Christmas memories can be complicated

When I think of Christmas, I think of starving.

Not just starving, of course. I’ve seen fifty-three Christmas seasons come and go, and so I have a varied collection of holiday memories knocking around my brain. For instance, my childhood Christmases were wondrous—huge piles of gifts, splendid trees, endless feasting. The Brownings excelled at Christmas excess, and no one enjoyed it more than I did. Becoming an adult took most of the shine off the holiday for me. What had been magical became a mostly pleasant obligation. There is not much wonder in shopping and cooking and managing contentious relatives.

But there was a time when Christmas wonder returned. I was in my early thirties. My marriage was decaying, and I had a job I thoroughly hated. I found life miserable, and without quite knowing what was happening to me, I began to soothe myself with hunger. Refusing food became my chief pleasure. This is something no one tells you about anorexia: it is a great pacifier. Hunger—deep, profound hunger—ripples through your body like good whiskey. It jolts and then quiets you.

But hunger doesn’t last. The body stops crying out for what it never gets and soon turns on itself, consumes itself.
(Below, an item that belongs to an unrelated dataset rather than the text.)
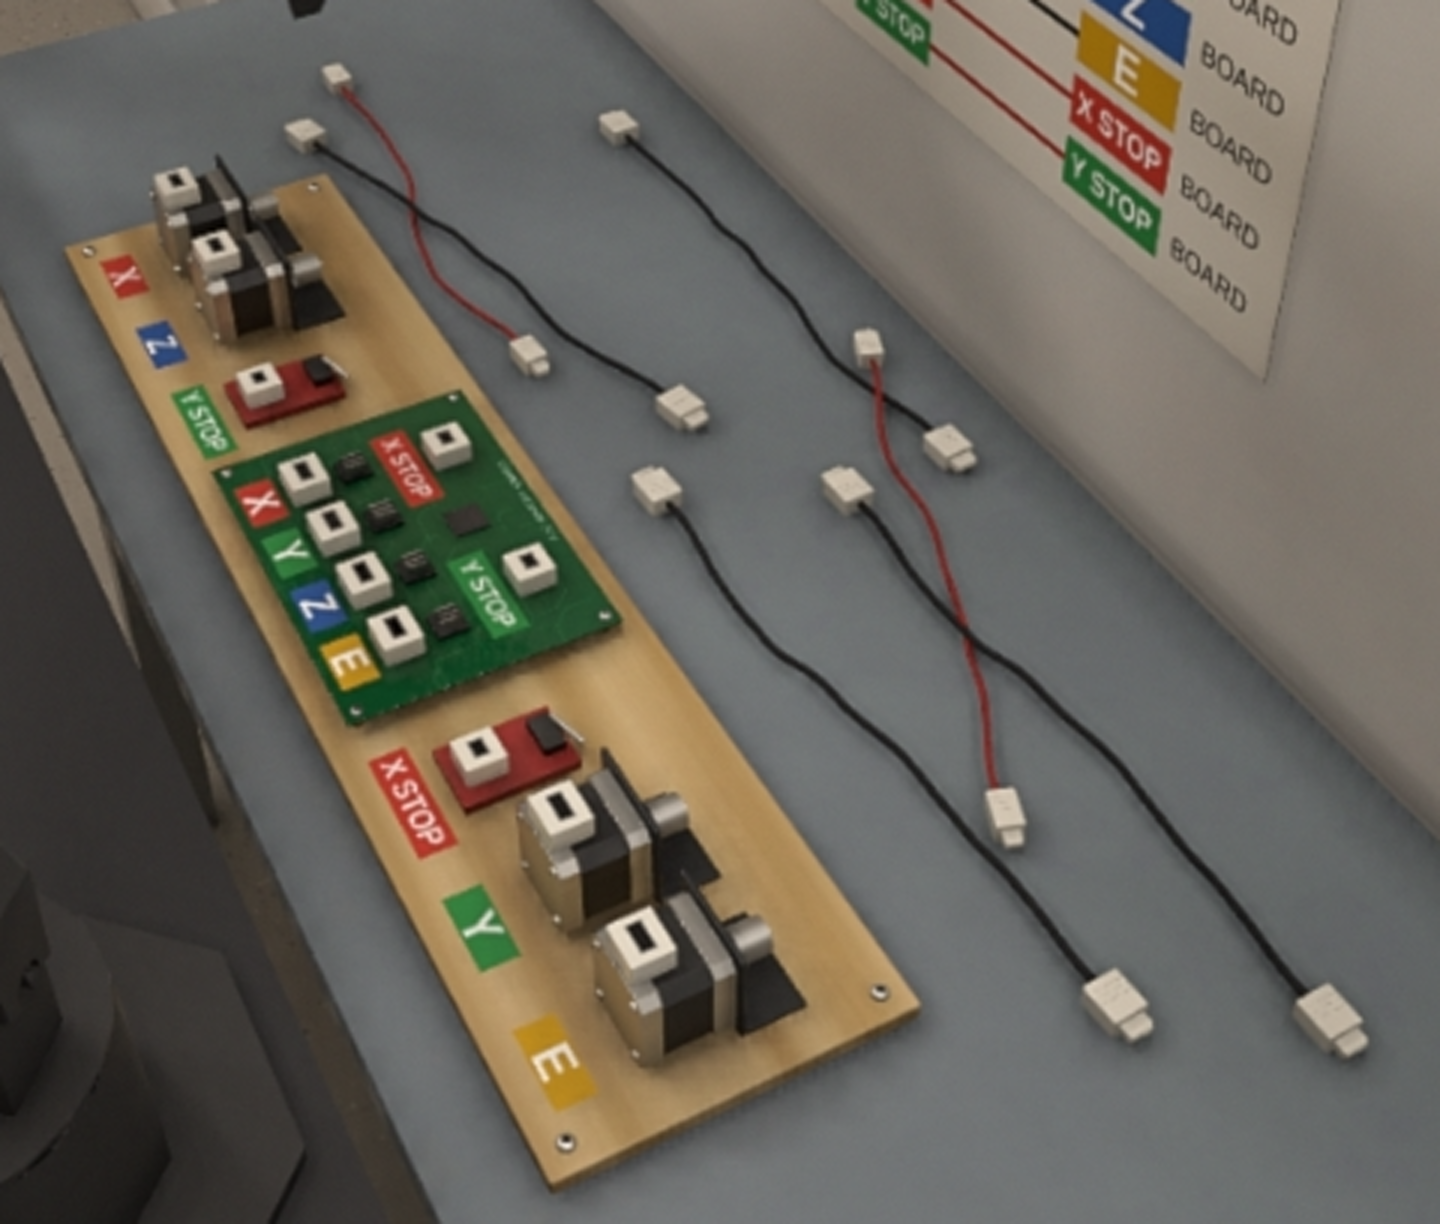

Muscles waste away. Joints stiffen. Weakness and pain are continual. This is starvation. I was starving, and doctors told me I could die, but I was helpless to stop it. And I didn’t want to stop it because the physical misery was accompanied by a heightening of my senses that was exquisite, intense. Sights, smells, and sounds more vivid than I any had ever known washed over me all the time. I was having the best high ever. This is another thing no one tells you about anorexia: it is ecstasy.
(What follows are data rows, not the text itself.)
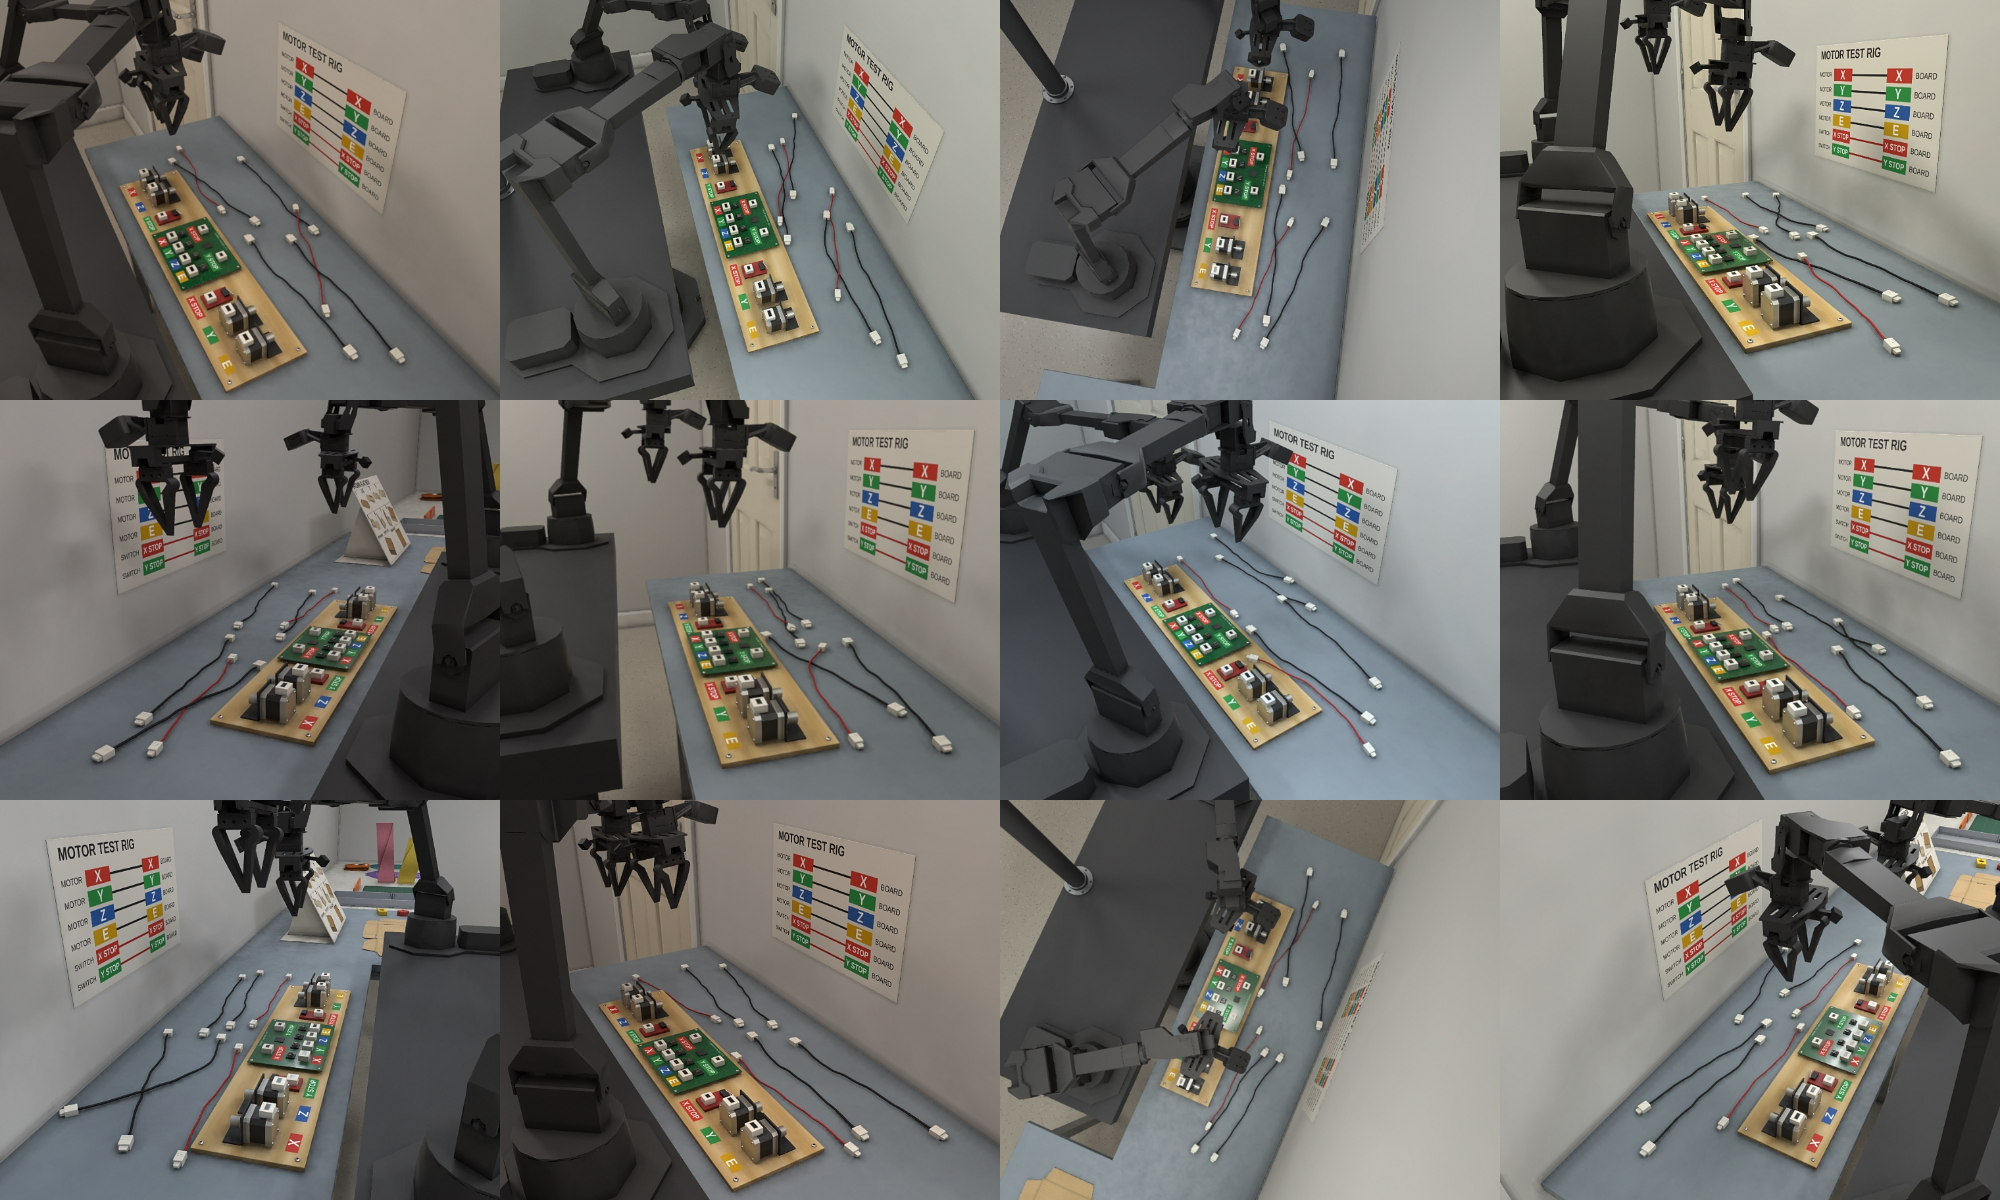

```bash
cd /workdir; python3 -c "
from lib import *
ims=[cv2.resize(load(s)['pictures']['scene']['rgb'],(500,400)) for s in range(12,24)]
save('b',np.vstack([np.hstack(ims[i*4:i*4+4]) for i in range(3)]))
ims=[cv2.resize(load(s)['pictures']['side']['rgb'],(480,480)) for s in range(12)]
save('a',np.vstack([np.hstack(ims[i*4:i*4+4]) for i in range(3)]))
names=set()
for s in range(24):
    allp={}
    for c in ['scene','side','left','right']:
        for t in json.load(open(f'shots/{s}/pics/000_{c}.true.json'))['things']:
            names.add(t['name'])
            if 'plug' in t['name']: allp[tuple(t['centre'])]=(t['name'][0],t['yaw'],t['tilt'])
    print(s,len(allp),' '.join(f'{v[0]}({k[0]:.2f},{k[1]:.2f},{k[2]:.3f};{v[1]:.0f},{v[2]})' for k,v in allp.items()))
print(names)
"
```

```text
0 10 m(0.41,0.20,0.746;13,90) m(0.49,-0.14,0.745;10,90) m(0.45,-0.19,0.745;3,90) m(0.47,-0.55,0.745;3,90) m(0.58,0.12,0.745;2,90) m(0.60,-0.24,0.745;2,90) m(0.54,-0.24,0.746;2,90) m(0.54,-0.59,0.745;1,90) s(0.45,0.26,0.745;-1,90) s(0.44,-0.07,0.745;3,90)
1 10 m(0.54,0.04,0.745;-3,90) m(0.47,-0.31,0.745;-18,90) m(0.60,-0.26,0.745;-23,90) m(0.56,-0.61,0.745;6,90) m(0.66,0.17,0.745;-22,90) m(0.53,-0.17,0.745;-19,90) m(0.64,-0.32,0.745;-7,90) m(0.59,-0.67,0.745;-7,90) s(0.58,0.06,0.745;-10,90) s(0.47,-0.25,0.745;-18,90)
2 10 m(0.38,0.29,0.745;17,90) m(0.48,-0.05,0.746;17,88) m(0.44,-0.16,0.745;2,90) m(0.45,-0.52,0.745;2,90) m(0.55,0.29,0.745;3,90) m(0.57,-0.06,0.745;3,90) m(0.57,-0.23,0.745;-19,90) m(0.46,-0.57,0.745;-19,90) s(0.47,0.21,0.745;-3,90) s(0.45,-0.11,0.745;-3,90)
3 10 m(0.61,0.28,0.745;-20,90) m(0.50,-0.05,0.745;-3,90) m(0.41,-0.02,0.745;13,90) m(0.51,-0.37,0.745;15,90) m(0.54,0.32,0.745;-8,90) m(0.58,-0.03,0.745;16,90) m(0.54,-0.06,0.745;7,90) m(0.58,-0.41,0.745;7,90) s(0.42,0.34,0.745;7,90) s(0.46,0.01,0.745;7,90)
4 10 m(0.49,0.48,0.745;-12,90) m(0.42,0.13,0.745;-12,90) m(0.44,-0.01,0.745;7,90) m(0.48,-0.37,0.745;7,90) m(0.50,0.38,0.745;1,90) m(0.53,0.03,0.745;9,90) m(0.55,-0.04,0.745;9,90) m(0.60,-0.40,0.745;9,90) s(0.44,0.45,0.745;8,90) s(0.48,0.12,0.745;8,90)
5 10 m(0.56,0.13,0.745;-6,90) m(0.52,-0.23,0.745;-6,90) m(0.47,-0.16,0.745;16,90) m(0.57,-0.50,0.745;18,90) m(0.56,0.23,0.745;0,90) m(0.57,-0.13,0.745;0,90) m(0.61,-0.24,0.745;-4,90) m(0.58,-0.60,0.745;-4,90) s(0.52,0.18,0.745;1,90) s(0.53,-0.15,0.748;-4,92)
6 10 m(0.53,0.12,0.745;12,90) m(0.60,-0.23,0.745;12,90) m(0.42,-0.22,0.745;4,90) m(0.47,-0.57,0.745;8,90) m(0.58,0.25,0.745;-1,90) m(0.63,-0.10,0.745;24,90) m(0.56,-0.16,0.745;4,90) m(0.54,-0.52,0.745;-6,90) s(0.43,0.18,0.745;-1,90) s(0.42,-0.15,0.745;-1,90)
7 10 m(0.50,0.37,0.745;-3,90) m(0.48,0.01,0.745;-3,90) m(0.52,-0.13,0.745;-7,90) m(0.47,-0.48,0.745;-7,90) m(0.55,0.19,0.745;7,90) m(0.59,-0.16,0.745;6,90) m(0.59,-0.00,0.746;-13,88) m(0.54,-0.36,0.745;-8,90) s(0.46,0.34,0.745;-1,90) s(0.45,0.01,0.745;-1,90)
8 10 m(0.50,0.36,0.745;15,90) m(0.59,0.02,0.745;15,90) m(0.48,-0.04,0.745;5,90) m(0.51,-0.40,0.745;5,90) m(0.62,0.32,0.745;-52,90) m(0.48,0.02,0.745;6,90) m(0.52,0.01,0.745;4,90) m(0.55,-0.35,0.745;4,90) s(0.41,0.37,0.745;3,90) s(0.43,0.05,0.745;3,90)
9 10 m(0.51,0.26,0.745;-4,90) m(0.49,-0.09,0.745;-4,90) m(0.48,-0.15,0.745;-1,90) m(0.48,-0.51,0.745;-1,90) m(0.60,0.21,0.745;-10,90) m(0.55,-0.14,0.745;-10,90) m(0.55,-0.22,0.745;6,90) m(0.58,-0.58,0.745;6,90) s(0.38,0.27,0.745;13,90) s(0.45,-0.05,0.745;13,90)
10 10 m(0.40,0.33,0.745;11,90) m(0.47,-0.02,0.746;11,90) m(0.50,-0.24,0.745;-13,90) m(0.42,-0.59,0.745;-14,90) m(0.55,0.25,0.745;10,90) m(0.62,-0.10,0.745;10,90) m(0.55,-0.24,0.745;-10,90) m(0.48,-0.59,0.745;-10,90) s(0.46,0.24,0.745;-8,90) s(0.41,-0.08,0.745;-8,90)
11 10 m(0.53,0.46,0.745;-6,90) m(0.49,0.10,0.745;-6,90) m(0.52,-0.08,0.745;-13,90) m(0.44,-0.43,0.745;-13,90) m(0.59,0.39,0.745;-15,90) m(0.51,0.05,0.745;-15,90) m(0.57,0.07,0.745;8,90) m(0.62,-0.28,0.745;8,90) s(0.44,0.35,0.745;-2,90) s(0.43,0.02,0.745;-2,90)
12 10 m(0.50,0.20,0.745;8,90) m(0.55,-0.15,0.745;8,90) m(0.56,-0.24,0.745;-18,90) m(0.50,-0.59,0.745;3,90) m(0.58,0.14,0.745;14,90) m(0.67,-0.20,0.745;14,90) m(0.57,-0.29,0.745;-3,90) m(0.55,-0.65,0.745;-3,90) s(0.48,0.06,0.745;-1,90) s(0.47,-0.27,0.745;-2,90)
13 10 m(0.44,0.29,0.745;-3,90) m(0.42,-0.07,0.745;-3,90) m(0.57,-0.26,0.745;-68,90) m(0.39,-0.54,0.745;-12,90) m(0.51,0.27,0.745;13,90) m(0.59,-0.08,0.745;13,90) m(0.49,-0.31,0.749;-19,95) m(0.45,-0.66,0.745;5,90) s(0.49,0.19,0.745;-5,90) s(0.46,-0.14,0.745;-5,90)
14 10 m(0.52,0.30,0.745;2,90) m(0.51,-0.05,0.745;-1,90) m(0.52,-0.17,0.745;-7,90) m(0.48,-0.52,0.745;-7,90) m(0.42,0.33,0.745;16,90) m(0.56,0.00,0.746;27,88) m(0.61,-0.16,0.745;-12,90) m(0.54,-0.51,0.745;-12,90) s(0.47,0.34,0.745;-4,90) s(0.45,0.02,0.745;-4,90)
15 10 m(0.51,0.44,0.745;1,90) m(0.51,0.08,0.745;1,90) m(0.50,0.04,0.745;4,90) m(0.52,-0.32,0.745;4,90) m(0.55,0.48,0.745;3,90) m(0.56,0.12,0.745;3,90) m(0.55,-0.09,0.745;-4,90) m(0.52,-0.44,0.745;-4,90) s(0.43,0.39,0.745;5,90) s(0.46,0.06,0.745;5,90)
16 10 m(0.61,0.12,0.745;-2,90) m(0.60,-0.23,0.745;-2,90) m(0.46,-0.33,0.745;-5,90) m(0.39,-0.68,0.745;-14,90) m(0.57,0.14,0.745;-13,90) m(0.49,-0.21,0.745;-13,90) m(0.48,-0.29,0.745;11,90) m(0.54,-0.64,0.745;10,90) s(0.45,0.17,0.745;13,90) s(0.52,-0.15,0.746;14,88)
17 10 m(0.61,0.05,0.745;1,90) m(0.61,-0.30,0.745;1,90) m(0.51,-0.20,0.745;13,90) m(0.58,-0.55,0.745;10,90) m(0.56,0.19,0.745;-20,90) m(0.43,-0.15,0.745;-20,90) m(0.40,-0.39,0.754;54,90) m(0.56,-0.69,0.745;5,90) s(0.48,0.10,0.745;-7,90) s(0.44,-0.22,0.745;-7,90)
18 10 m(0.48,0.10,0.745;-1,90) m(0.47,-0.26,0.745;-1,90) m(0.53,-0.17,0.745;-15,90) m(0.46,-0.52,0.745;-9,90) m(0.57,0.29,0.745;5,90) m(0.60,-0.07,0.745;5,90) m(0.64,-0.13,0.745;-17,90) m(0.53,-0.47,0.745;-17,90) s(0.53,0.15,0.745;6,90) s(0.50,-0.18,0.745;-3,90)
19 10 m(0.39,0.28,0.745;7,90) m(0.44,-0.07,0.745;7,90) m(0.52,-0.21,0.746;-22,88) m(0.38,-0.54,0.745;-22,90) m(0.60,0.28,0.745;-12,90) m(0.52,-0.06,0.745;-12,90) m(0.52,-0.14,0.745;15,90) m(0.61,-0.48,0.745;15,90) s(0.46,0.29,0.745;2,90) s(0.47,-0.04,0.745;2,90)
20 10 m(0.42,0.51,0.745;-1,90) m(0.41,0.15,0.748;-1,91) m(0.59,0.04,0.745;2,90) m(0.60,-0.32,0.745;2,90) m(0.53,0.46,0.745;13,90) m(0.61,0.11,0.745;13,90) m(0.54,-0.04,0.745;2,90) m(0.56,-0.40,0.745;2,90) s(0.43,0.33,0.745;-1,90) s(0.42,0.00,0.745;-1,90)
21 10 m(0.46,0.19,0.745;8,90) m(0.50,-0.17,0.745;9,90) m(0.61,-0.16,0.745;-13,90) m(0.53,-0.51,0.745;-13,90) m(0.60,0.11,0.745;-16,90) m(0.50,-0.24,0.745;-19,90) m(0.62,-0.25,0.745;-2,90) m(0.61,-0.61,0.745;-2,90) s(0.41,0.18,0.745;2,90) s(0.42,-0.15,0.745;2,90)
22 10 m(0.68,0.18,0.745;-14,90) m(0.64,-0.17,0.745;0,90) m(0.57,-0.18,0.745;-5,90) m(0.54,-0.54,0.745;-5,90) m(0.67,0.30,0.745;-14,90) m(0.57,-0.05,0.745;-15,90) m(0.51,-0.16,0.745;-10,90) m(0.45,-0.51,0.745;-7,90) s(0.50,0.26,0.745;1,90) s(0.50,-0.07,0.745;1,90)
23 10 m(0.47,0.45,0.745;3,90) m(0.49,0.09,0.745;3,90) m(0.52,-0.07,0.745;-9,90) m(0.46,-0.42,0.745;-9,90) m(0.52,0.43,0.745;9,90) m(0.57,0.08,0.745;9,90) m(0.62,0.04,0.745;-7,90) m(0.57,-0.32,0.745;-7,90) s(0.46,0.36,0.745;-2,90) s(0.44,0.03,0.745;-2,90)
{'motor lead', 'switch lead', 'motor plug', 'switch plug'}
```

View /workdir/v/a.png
And that’s where Christmas comes in. I was living in Chicago then, home in those days of the grand old Marshall Field’s department store. When the holidays rolled around, the store devoted an entire floor to spectacular Christmas displays. I will never forget the first time I stumbled up there in my skeletal state. The colors and the lights overwhelmed me. I stood before a tree decorated in purple and gold, and it was as if I had been given the gift of sight for the first time, so powerful was the effect. Every sad, mundane thing in my life fell away, just for that moment.

I am two decades past those days now. I’m happily single and I am well—not starving, not fighting the desire to starve. Life is sane and manageable. Christmas doesn’t mean much at all to me. But sometimes I think of that woman who marveled, awestruck, at the department store tree, and I miss her.